Share your dilemmas and get honest opinions from other Mumsnetters.

For stopping schizophrenic uncle from seeing newborn?

214 replies

Emily19932 · 24/10/2023 15:56

Hi
My newborn daughters uncle (her dads brother) is schizophrenic. He has been hospitalised for the past 2 years in psychiatric ward but he is now allowed out every Saturdays under the observation of his mum. He has to be in hospital full time as his anti psychotic medication is injected. He hears voices and often talks to himself and about spirits etc.

A few months ago when he came home he pushed his mum down the stairs which put her in hospital as “the voices told him to” he also pulled a kitchen knife out on his brother again because the voices told him to. He will often talk to himself and when asked who he is talking to he will say the voices. He sent me a very nasty text a few weeks ago telling me to kill myself, I messaged him back asking why on earth he’d say that and he said and I quote “sorry that wasn’t me, the man in my head wrote that I’m really sorry I hope you’re ok”

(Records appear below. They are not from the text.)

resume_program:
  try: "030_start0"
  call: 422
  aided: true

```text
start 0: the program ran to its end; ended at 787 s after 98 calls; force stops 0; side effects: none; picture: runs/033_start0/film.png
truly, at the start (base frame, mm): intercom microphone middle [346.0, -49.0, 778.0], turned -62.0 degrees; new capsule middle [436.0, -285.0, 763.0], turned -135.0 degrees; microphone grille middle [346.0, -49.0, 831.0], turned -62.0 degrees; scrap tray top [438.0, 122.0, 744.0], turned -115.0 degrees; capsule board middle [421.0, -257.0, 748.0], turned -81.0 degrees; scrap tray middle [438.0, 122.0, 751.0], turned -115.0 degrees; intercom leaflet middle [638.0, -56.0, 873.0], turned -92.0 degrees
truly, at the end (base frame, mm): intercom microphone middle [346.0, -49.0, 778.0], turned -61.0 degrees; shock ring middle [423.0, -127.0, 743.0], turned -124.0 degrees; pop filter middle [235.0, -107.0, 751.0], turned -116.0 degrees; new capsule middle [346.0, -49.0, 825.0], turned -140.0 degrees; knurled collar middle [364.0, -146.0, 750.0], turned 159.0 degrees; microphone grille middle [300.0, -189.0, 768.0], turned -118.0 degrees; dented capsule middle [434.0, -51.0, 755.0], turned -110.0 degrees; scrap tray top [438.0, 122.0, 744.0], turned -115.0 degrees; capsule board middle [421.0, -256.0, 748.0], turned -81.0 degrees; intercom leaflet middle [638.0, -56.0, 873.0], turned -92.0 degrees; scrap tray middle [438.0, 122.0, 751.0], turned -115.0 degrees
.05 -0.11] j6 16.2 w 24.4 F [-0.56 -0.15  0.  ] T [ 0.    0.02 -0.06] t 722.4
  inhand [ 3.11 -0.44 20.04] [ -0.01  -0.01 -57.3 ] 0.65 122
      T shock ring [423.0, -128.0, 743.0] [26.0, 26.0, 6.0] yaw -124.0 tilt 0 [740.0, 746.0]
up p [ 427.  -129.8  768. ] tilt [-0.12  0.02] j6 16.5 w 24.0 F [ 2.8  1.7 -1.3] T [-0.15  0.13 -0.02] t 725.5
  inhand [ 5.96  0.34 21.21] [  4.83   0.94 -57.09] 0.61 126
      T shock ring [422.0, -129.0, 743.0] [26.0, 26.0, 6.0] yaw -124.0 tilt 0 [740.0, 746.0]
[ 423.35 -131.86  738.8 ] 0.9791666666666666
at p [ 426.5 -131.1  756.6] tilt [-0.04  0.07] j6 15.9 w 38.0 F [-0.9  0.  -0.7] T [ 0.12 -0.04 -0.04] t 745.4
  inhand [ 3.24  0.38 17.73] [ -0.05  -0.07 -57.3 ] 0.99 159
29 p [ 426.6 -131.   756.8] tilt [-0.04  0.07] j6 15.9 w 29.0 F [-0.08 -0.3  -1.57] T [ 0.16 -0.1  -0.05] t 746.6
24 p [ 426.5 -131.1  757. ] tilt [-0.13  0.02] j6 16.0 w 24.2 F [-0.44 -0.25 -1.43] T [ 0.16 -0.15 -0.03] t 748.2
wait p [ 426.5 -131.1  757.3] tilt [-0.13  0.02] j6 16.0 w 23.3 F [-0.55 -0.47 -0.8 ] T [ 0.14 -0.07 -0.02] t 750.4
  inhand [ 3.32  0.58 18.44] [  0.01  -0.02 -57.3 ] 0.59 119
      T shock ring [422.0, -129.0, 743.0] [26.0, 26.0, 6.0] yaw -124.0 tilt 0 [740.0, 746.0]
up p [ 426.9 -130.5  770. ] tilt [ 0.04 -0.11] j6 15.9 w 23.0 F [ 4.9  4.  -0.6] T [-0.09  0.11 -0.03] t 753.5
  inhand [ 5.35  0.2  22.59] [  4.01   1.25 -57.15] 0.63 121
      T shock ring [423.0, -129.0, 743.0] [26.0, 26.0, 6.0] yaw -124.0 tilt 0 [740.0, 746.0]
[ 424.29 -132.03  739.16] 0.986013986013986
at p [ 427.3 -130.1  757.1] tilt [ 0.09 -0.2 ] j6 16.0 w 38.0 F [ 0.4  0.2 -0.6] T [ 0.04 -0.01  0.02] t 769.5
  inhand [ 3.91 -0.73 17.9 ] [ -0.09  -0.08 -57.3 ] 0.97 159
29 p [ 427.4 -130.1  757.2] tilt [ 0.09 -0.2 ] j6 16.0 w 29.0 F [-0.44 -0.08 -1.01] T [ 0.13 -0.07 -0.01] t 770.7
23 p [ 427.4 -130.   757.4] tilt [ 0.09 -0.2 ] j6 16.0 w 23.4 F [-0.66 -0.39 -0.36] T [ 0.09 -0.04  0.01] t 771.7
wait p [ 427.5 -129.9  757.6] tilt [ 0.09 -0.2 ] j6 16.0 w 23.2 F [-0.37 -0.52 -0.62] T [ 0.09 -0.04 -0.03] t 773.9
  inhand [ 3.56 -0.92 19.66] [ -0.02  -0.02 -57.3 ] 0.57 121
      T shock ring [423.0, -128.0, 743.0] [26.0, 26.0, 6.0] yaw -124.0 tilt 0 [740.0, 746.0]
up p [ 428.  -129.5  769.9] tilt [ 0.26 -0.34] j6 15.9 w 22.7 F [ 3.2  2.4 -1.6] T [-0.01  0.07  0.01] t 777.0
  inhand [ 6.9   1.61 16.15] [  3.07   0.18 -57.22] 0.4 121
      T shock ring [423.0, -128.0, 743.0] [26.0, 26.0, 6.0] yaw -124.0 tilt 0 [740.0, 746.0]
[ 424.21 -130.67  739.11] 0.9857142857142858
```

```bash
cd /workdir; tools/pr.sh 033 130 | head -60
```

Please don’t get me wrong I understand schizophrenia is a serious mental illness and that this is not his fault, but even so I feel like he could pose a very real risk to newborn daughter and that he could suddenly turn on the flick of a switch. When he has had episodes it’s as if he develops super human strength so if he was to do something I don’t believe his mum, dad or brother could stop him because he is so strong in these episodes and is very large stature wise.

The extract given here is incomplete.